The ``Wartime Stories'' also draw from Calvino's own experience. At 22, with his 16-year-old brother, he fought with the partisans of the ``Garibaldi'' brigade in the Maritime Alps, rather than joining the Fascist Italian Army. His wartime stories are sinister, suspenseful, even frightening. Partisan warfare in Italy -- when small groups hid in remote mountain crevasses and engaged in deadly confrontations with German troops and Italian Fascists -- was so cruel as to be decidedly unromantic. Only one of these stories, ``Animal Woods,'' has any of the humor and fantasy of Calvino's usual style.

Then in the postwar years, Italy seems to have gone a bit crazy. Judging from the elements of his five postwar stories -- food, sex, sleep, clothing, and shelter! -- the most basic components of human happiness had to be scrambled for in those days, and their enjoyment, when secured, was highly problematic.

But with his ``Stories of Love and Loneliness,'' Calvino delves into the exploration of happiness in some of its most intimate and illusive forms, with: a soldier, a bather (our desperate domestic friend), a clerk, a photographer, a traveler, a reader (the indecisive seducer), a nearsighted man, and a poet.

The clerk is steeped in happiness: the euphoria of a self-effacing man who has just spent the night with a beautiful woman far beyond his reach. In the buoyant morning hours of a spring day, he wraps himself in the memories of his extraordinary escapade, perfectly content for his happiness to exist only in the past -- until the memory itself begins to bleach out in the bland monotony of his life.

The traveler takes his happiness from the future: from the certainty that the train he's riding is speeding him to his love. Every detail of the journey -- from the discomfort of the worn plush seats to the feel of the telephone token in his pocket -- is a talisman of happiness. Surely the actual presence of his darling Cinzia cannot bring him any more joy than this train-ride of anticipation.

Perhaps the most poignant look at happiness is the ``Adventure of a Nearsighted Man.'' Amilcare Carruga's problem is that without his new glasses he cannot see anything or anyone clearly. The world has lost its sparkle and its joy. But when he returns to his hometown in search of the woman he loves, he finds that none of his old friends recognize him with the glasses on. When he can see, he is invisible, cut off from happiness. But the world holds no joy for him when he cannot see.

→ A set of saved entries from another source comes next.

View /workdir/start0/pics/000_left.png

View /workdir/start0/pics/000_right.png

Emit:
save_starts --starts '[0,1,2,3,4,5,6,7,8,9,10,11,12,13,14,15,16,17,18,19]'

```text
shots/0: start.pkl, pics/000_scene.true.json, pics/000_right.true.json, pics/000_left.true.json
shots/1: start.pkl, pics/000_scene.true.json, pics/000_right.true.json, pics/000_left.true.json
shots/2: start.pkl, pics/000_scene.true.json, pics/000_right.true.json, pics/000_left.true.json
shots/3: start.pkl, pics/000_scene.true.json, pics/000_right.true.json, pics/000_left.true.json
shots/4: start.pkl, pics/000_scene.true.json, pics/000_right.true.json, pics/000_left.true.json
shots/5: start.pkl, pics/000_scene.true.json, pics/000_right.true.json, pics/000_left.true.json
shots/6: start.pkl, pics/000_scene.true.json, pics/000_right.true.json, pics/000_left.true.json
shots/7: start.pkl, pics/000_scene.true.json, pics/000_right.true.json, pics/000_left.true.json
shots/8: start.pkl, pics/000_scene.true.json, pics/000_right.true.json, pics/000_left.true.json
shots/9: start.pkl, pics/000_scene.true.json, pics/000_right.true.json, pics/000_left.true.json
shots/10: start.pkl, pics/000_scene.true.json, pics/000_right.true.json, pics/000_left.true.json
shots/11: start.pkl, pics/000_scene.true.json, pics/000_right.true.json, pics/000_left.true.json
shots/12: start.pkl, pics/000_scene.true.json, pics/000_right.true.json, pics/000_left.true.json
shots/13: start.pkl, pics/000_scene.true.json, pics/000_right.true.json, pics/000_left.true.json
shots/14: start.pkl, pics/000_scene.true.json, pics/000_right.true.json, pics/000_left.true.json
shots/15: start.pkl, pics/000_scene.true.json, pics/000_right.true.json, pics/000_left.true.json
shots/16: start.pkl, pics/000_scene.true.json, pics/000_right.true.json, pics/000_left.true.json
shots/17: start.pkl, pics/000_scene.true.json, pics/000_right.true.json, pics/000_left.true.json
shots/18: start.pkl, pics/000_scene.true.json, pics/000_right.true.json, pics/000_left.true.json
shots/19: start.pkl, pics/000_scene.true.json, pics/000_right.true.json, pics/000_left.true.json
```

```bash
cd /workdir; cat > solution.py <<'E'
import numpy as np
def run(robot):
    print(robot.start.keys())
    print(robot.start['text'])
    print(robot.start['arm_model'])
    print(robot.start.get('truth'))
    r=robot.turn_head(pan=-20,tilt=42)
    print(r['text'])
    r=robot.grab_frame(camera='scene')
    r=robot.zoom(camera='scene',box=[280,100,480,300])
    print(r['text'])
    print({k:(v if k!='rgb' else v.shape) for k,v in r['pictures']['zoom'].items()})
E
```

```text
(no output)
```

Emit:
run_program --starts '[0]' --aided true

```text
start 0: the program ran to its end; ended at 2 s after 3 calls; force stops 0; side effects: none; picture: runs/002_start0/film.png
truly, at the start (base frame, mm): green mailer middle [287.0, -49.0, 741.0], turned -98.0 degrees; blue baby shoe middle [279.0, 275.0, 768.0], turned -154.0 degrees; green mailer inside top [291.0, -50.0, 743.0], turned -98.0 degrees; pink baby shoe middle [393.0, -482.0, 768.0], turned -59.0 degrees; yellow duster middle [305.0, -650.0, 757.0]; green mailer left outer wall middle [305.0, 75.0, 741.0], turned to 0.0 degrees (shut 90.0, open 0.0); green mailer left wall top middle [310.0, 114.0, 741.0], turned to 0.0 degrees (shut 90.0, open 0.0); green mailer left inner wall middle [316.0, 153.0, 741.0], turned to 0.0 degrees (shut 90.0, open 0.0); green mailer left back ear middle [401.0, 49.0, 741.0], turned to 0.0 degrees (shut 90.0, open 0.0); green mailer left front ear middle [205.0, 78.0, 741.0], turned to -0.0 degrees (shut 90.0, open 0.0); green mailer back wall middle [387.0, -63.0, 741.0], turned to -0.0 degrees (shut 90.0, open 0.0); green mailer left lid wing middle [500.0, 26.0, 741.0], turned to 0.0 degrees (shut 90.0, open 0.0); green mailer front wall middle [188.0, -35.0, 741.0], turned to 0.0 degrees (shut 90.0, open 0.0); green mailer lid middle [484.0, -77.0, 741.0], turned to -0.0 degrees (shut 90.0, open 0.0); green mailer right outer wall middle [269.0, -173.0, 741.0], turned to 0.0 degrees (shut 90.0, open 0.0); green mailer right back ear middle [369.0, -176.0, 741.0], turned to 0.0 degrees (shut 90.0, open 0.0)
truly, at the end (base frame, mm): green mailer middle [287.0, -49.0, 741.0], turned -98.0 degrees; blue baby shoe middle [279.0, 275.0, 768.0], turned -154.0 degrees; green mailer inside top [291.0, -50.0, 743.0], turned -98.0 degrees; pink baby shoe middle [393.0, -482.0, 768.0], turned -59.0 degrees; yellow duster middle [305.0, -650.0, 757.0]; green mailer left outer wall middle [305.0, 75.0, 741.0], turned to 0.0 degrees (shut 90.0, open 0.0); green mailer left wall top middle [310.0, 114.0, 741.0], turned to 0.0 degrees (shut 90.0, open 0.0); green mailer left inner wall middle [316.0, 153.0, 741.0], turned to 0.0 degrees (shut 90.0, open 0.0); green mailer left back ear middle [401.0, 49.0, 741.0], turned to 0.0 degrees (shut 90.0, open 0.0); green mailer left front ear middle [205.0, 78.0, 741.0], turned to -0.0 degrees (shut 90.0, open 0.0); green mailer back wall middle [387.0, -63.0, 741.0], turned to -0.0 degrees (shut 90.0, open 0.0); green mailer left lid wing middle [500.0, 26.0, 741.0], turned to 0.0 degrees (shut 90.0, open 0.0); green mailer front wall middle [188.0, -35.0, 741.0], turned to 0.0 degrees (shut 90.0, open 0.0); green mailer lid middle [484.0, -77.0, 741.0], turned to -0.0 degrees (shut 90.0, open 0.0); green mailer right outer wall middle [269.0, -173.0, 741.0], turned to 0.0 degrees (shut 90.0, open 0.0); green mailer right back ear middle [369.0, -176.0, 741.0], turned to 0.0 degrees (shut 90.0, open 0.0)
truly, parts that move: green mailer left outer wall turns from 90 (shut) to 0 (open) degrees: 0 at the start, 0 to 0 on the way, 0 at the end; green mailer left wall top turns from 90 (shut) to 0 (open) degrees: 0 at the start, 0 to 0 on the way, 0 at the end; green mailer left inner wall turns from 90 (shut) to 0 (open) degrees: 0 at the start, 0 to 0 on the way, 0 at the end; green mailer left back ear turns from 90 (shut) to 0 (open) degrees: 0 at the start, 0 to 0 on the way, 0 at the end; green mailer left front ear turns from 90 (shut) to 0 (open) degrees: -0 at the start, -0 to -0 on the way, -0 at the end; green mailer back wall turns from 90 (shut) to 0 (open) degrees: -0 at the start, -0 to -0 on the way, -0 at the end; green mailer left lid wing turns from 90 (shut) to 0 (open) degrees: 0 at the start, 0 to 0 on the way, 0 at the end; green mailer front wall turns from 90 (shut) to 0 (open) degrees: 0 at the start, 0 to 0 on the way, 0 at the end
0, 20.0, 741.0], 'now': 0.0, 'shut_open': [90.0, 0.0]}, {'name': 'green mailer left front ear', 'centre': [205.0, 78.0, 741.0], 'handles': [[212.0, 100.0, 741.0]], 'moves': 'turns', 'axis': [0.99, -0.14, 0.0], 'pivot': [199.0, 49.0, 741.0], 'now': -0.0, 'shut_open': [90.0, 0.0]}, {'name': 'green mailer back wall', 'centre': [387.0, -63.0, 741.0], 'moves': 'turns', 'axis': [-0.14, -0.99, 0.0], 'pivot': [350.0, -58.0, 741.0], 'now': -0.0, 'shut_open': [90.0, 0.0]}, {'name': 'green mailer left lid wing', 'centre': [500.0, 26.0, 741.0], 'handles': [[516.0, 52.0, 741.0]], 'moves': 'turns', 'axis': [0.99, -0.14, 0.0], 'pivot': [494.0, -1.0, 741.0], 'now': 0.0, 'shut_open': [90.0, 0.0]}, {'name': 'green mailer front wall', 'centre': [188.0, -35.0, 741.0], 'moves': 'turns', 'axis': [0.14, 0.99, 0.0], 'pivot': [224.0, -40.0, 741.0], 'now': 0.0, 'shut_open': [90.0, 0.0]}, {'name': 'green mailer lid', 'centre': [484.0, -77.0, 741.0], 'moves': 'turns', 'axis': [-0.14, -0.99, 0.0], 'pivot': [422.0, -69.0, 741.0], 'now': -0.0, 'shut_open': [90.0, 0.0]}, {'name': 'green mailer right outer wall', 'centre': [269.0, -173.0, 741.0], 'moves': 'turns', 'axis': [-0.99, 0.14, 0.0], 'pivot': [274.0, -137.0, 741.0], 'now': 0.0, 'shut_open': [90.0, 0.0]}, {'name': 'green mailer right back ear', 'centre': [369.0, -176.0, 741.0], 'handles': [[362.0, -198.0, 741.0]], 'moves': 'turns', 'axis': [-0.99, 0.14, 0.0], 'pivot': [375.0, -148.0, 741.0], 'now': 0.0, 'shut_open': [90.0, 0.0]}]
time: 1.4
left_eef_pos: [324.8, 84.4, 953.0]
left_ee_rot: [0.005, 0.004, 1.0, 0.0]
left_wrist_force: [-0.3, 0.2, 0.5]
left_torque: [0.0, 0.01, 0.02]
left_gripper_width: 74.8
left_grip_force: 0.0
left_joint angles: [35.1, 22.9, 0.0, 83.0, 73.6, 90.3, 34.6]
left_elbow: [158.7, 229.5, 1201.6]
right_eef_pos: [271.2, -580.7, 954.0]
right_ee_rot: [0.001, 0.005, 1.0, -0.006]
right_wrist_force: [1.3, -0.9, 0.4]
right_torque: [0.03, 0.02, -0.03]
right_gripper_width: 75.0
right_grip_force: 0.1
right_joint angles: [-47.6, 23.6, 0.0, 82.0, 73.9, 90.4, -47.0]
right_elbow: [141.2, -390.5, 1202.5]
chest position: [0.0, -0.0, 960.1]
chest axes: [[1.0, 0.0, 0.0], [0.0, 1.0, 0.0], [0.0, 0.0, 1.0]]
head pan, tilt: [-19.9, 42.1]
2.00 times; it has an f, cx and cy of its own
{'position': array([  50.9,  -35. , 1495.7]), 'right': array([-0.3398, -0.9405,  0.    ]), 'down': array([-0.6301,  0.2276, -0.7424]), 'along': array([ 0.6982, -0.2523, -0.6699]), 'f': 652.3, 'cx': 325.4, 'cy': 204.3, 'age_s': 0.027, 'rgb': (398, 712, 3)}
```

In this book, Calvino shows us a great deal about happiness: that it results from a passionate involvement in something we love; that it is conscious self-knowledge; and that it happens, rather than being bought, planned, schemed for, or conjured up. Most of all, with these surreal stories, he shows us that happiness is real. And we believe him.

Monitor staff writer Kristin Helmore has lived in Italy.